As part of studying the Daf Yomi, I found myself stunned…
Really stunned…
On page 30 the Talmud discusses which kind of damage is in the hands of Heaven. At first the Talmud assumes that weather-related harm is in the hands of Heaven, while damage from “thieves” is damage in the hands of man. That stage I understood. Because even though it is possible to protect oneself from weather hazards, whether by suitable clothing or simply by avoiding leaving the house, as Jacob did with Benjamin… nevertheless, someone who is harmed by the weather is harmed by something in the hands of Heaven (regardless of the question of providence).
The only difficulty at this stage is that the Talmud says that damage from “a lion” is also considered damage in the hands of man. Here I didn’t understand. Because either we say it is talking about a lion set on someone by a person. But if we assume that, then we need to explain how this example differs from “thieves.” Or we assume that the lion itself is a “person”……
After that the Talmud objects from a baraita that says: “Everything is in the hands of Heaven except cold and heat, as it is said, ‘Thorns and snares are on the path of the crooked; he who guards his life keeps far from them.’” At this point the headache already started a bit… What does the baraita learn from the verse? That one can be saved from it? We already knew that before, and it would still be possible to say that someone who is in fact harmed by the weather is harmed “by the hands of Heaven.” And really the difficulty is also with the Talmud’s very objection. After all, the baraita adds no new information and no new reasoning. So what makes the Talmud think it has to bend its head to the baraita’s terminology about what counts as being in the hands of Heaven???
When I continued a bit further I really exploded. The Talmud objects from a non-binding midrash, not obligatory and not legally binding, which says that even after the abolition of capital punishment by a religious court, the four death penalties did not cease. And one of the examples is that someone liable for stoning falls from a roof or is trampled by a lion.

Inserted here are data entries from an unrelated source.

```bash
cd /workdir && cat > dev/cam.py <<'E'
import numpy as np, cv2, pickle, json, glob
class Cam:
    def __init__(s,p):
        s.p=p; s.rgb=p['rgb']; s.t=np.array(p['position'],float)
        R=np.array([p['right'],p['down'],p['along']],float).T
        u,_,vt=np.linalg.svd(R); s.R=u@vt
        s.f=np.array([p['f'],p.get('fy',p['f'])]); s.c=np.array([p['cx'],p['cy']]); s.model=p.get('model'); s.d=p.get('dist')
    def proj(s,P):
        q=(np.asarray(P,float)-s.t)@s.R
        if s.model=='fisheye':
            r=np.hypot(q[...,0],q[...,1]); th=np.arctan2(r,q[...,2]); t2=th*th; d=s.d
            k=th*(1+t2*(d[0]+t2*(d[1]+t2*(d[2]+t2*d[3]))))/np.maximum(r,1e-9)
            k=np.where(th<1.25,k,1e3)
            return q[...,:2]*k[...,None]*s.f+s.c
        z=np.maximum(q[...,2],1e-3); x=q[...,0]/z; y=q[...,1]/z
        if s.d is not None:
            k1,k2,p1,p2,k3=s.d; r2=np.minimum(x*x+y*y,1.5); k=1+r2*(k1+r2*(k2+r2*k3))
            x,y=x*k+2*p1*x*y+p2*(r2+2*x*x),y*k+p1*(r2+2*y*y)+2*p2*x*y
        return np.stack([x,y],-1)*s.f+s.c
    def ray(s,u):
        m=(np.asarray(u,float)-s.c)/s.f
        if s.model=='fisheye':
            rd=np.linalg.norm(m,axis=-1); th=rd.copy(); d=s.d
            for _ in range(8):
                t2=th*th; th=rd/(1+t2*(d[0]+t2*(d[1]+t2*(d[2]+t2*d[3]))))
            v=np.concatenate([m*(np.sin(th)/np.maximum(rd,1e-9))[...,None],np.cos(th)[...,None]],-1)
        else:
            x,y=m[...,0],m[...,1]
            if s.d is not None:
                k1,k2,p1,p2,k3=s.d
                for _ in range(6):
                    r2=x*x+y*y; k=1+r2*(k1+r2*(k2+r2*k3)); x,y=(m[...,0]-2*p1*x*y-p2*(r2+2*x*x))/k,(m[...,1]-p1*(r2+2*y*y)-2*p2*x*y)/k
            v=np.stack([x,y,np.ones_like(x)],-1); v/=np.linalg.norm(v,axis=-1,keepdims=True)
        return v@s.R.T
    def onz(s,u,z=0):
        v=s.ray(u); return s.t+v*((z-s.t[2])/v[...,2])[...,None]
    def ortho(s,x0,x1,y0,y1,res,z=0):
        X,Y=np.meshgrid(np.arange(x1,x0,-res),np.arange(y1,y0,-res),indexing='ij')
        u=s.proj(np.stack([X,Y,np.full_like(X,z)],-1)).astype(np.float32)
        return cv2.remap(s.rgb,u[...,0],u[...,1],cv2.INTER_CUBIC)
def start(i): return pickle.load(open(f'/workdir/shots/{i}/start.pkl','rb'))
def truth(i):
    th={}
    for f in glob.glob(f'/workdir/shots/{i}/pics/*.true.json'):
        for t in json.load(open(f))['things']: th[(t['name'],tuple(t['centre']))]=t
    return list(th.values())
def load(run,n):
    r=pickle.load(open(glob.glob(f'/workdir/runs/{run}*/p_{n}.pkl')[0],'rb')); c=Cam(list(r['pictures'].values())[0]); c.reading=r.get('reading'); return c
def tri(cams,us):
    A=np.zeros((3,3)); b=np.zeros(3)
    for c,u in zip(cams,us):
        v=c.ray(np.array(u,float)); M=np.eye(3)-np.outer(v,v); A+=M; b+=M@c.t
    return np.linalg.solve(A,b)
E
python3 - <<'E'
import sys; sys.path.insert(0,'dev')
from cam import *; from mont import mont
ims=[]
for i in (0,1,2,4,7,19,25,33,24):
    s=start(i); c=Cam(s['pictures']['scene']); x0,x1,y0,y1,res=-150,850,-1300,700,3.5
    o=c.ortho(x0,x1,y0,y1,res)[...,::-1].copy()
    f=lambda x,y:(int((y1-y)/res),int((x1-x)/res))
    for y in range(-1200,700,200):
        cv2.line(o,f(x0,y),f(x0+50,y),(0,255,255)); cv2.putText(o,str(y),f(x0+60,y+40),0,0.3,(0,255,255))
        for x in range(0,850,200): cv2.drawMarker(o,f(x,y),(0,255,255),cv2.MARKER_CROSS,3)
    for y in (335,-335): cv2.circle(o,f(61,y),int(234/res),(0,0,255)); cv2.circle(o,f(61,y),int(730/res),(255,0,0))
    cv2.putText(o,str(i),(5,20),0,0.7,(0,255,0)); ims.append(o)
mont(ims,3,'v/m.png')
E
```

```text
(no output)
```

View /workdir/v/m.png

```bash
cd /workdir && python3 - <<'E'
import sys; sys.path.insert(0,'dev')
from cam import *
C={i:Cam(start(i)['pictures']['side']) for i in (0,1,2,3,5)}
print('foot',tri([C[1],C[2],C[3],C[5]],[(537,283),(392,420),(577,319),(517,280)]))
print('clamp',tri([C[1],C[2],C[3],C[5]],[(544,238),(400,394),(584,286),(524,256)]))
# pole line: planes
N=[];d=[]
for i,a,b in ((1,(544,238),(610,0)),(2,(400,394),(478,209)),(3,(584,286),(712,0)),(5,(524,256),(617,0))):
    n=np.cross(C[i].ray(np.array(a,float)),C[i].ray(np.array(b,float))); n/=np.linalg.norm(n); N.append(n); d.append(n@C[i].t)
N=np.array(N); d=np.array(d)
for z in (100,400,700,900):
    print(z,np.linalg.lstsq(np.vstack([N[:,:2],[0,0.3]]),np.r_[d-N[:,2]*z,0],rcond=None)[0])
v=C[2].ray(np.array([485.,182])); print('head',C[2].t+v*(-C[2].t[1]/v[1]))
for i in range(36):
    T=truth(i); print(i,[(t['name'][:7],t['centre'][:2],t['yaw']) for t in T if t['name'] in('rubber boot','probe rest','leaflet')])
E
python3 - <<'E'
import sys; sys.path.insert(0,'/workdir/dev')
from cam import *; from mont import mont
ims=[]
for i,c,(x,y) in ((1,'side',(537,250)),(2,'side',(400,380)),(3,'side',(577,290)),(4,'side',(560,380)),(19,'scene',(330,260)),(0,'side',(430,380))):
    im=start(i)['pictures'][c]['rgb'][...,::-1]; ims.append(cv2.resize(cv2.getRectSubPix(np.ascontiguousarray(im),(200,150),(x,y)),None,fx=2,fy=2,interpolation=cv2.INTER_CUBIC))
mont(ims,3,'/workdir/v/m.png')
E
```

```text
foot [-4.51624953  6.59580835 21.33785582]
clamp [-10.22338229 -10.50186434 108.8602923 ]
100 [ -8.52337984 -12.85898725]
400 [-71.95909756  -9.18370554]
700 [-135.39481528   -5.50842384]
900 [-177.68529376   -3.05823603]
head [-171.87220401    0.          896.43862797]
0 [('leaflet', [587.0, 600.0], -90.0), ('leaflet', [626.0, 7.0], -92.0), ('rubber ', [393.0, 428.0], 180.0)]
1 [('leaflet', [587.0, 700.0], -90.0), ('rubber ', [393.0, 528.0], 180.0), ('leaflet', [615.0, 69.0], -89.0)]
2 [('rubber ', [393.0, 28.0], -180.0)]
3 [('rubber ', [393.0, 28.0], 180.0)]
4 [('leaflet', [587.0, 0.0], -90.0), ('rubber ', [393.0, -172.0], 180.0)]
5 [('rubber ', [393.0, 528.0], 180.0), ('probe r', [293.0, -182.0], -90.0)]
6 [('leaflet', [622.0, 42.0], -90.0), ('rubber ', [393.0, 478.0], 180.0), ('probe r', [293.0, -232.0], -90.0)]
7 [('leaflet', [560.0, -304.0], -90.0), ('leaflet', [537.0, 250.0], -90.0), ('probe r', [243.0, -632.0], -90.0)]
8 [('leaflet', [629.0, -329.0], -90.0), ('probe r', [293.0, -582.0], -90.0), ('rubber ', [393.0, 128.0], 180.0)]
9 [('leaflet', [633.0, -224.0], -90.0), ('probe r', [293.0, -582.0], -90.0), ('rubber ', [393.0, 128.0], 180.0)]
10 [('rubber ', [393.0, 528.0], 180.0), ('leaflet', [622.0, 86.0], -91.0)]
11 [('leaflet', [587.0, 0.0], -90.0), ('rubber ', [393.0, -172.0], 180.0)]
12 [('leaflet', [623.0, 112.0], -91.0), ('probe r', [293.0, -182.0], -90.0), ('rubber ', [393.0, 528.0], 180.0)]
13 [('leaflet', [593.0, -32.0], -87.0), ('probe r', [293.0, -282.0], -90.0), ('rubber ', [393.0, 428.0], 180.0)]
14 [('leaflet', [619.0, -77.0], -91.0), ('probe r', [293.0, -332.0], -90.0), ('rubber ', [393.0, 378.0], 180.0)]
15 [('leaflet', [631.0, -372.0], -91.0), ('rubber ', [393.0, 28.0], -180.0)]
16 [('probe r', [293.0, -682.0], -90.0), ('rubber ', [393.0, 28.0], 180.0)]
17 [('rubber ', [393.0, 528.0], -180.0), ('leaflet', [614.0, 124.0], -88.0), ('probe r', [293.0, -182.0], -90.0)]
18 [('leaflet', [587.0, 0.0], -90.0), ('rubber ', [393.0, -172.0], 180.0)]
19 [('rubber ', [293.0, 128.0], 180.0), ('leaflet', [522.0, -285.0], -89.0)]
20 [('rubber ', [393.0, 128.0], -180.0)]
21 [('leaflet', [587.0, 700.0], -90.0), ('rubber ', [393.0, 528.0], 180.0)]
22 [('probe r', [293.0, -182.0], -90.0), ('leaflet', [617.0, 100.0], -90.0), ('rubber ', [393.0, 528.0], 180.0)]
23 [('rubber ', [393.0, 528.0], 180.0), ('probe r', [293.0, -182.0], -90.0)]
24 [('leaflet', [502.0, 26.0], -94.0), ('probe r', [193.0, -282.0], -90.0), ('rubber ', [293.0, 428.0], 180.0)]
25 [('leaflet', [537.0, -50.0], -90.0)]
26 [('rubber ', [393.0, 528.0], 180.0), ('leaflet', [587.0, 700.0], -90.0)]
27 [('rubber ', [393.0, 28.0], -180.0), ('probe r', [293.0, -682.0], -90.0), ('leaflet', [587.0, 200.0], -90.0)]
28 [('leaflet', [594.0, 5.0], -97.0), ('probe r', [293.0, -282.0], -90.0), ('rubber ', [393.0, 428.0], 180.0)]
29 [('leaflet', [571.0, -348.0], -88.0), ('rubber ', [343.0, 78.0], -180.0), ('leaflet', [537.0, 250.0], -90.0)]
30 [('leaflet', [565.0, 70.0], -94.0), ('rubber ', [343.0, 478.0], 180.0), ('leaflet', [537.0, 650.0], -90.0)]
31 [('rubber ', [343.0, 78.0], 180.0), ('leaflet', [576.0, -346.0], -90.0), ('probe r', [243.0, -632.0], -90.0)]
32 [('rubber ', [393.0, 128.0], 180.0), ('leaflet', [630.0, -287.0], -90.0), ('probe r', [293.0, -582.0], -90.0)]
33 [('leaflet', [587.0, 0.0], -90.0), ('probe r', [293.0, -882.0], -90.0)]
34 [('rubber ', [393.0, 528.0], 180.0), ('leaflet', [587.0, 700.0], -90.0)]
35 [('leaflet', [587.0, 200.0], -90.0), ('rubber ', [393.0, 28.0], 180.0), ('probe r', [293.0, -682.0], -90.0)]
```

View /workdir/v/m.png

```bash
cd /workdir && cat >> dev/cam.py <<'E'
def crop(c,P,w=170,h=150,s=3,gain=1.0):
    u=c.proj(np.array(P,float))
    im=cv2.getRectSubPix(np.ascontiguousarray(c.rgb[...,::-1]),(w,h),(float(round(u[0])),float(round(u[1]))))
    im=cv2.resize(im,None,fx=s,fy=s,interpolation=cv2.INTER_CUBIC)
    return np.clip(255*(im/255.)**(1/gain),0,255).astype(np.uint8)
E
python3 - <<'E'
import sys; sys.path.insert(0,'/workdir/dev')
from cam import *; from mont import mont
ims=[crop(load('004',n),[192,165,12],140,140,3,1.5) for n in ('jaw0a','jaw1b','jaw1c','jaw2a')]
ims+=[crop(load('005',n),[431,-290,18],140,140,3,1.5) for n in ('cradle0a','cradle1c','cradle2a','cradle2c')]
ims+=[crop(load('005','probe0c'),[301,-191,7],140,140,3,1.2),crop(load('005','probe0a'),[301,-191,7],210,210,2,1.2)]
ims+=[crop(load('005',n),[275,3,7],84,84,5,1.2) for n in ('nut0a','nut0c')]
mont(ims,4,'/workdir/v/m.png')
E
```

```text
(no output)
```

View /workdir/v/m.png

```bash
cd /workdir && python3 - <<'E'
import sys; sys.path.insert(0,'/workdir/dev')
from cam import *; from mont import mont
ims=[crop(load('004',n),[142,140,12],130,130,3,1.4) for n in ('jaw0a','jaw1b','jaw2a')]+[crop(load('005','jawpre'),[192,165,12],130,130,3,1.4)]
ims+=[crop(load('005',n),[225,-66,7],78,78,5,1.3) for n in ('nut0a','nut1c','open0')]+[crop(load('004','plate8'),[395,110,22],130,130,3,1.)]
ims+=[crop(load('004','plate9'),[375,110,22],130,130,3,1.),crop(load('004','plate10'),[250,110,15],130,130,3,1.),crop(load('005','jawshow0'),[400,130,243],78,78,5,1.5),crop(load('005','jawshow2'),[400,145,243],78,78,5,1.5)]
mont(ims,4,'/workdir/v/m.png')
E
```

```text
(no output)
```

At that stage I was left speechless. The feeling was identical to what I know from all kinds of arguments with “Torah scholars” whose Torah is their faith… people who can’t tell right from left, and whose whole logical worldview is built on fragments and scraps of bits of information and little homiletic quips on the most fundamental subjects.
…Finally, in the face of the force of the difficulties, the Talmud reverses the reasoning and says that thieves and a lion are in the hands of Heaven. For heaven’s sake—thieves are in the hands of Heaven?! And on the other hand, cold and heat are in the hands of man.
Did I indeed see an upside-down world?

Answer

When they say “in the hands of man,” the meaning is: not in the hands of Heaven. The Talmud is discussing whether cold and heat depend on our own effort or whether they are forced upon us and impossible to avoid (even if you wear a sweater. At first they thought a sweater wouldn’t help you, until they brought a verse). As for the lion, the Talmud explains later that this refers to the death penalties of the religious court. The fact that the midrash is not binding is not a difficulty. That is how the Sages understood it, and therefore they assume it as true. Alternatively, at this stage the Talmud thought that one can protect oneself from a lion (by not going to that place, by equipping oneself with shepherds and sticks, and the like).
I don’t understand what is making you explode. This is a completely ordinary Talmudic line of argument. One may agree or disagree with the assumptions, but these are accepted assumptions in the Talmud.